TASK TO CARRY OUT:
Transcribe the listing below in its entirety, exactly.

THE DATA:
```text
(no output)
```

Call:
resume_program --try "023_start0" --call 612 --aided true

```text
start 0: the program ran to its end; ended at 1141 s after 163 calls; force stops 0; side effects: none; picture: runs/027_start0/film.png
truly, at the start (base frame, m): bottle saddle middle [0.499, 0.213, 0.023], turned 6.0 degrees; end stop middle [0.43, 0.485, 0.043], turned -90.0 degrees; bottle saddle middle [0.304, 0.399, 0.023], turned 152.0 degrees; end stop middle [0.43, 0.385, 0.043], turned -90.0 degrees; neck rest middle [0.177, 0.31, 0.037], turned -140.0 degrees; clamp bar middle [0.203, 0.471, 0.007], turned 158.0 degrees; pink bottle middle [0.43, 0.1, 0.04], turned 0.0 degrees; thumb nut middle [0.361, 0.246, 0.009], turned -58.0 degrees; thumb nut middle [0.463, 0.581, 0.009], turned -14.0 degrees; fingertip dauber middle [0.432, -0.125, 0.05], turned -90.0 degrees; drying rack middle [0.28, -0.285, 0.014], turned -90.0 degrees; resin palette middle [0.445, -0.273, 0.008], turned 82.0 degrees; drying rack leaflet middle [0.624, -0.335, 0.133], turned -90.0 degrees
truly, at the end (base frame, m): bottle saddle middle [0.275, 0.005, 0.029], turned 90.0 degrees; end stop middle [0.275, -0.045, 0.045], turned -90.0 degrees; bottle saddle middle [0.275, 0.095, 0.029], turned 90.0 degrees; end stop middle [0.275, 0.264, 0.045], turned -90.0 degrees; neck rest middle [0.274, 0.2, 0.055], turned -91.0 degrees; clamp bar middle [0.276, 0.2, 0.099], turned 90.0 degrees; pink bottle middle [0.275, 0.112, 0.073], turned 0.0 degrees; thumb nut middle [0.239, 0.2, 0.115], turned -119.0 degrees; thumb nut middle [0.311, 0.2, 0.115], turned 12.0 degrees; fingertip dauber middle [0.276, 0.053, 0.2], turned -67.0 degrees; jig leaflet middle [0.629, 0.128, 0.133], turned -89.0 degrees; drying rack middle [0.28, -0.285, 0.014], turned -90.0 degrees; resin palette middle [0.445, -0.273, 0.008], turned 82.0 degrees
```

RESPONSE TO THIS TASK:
```text
(no output)
```

Call:
resume_program --try "023_start0" --call 612 --aided true

```text
start 0: the program ran to its end; ended at 1141 s after 163 calls; force stops 0; side effects: none; picture: runs/027_start0/film.png
truly, at the start (base frame, m): bottle saddle middle [0.499, 0.213, 0.023], turned 6.0 degrees; end stop middle [0.43, 0.485, 0.043], turned -90.0 degrees; bottle saddle middle [0.304, 0.399, 0.023], turned 152.0 degrees; end stop middle [0.43, 0.385, 0.043], turned -90.0 degrees; neck rest middle [0.177, 0.31, 0.037], turned -140.0 degrees; clamp bar middle [0.203, 0.471, 0.007], turned 158.0 degrees; pink bottle middle [0.43, 0.1, 0.04], turned 0.0 degrees; thumb nut middle [0.361, 0.246, 0.009], turned -58.0 degrees; thumb nut middle [0.463, 0.581, 0.009], turned -14.0 degrees; fingertip dauber middle [0.432, -0.125, 0.05], turned -90.0 degrees; drying rack middle [0.28, -0.285, 0.014], turned -90.0 degrees; resin palette middle [0.445, -0.273, 0.008], turned 82.0 degrees; drying rack leaflet middle [0.624, -0.335, 0.133], turned -90.0 degrees
truly, at the end (base frame, m): bottle saddle middle [0.275, 0.005, 0.029], turned 90.0 degrees; end stop middle [0.275, -0.045, 0.045], turned -90.0 degrees; bottle saddle middle [0.275, 0.095, 0.029], turned 90.0 degrees; end stop middle [0.275, 0.264, 0.045], turned -90.0 degrees; neck rest middle [0.274, 0.2, 0.055], turned -91.0 degrees; clamp bar middle [0.276, 0.2, 0.099], turned 90.0 degrees; pink bottle middle [0.275, 0.112, 0.073], turned 0.0 degrees; thumb nut middle [0.239, 0.2, 0.115], turned -119.0 degrees; thumb nut middle [0.311, 0.2, 0.115], turned 12.0 degrees; fingertip dauber middle [0.276, 0.053, 0.2], turned -67.0 degrees; jig leaflet middle [0.629, 0.128, 0.133], turned -89.0 degrees; drying rack middle [0.28, -0.285, 0.014], turned -90.0 degrees; resin palette middle [0.445, -0.273, 0.008], turned 82.0 degrees
```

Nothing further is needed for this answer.